水自体に【魔力】を封じる【魔法陣】を浸透させた、飲んだ者の【魔力】を封じる液体です。
まあ、効果時間は4時間程度なので、あまり意味はありませんがね。
「ところで、あなたは【魔眼】を抑えたいと聞きましたが、本当にいいんですか?」
「…うん。こんなモノあっても、嬉しくなんてないから。」
「しかし、その能力に助けられたことも少なくはないでしょう?」
「…うん。」
「まあ、いいでしょう。この水を目に点せば【魔眼】が使用不可能に陥ります。」
「…本当に?」
15mL程度入った瓶を【エルフ】に手渡します。
「そうは言っても4時間程度です。継続的に点さないと持続しません。」
「…分かった。」
【エルフ】が上を向いて、紫色の【魔眼】に少しだけ目薬を垂らしました。
その途端…
「…っ!」
紫色の右目を押さえ、苦しげな呻き声を発します。
まあ、当然ですね。
無理矢理抑え込んで表に出さないようにするだけですから。
「さて、どうです?【魔力】は視えなくなりましたか?」
「…とても痛い。けど、うん、視えない。」
こちらを見る【エルフ】の右目は紫色ではなく、左目と同じ青色でした。
「それは良かった。もういいですよ。セルナにはあなたから言っておいてください。」
「…ありがとう。」
そう言うと【エルフ】は部屋から出ていきました。
「それにしても【魔眼】というのは…」
袋から眼鏡を取り出し、机に置きました。
今は壊れて機能を果たしていない、ただの眼鏡となった、元【魔力】を視る眼鏡です。
天然に発生した【魔力】を視通す生物と、人工的に創り出した【魔力】を視通す【魔具】
あの時【エルフ】の老人に会ったとき、自分が創ったと言ったこの眼鏡の形を模したこの【魔具】
「…聞きたい事が増えましたね。

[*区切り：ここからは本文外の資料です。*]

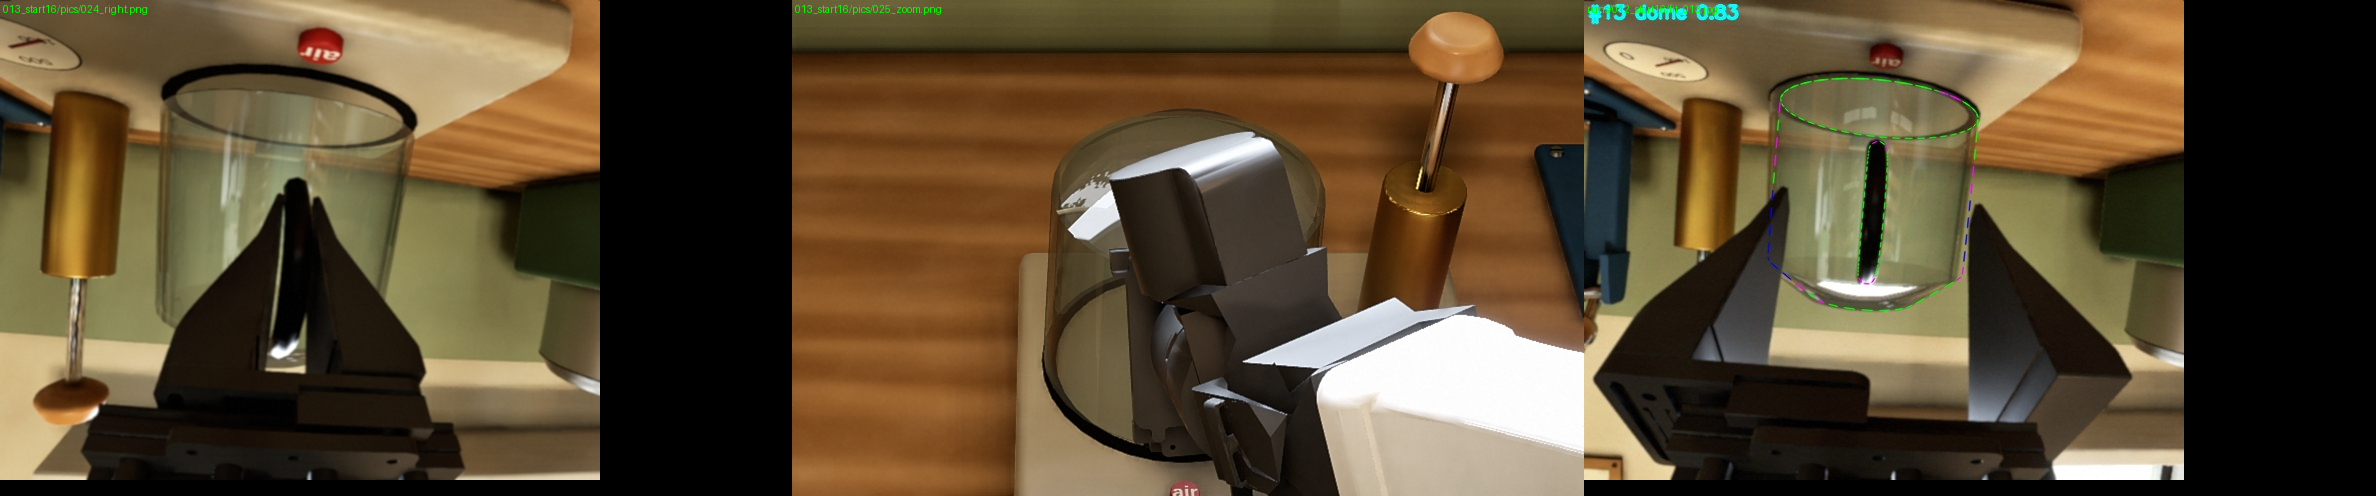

」
まあ、とりあえず、王様の一件が終わり次第ですかね。
はい、どうだったでしょうか?
ちなみに、登場した【魔力】を封じる液体ですが、飲めば完全に【魔力】を封じますが、布を浸せば簡易的な結界として働きます。
生産コスト的には、ガラス筒一つと一畳程度の広さがあれば量産が可能です。
戦争が始まったとき、敵地の井戸にでも投げ込めば…めっちゃ怖い。
色々とお待ちしております。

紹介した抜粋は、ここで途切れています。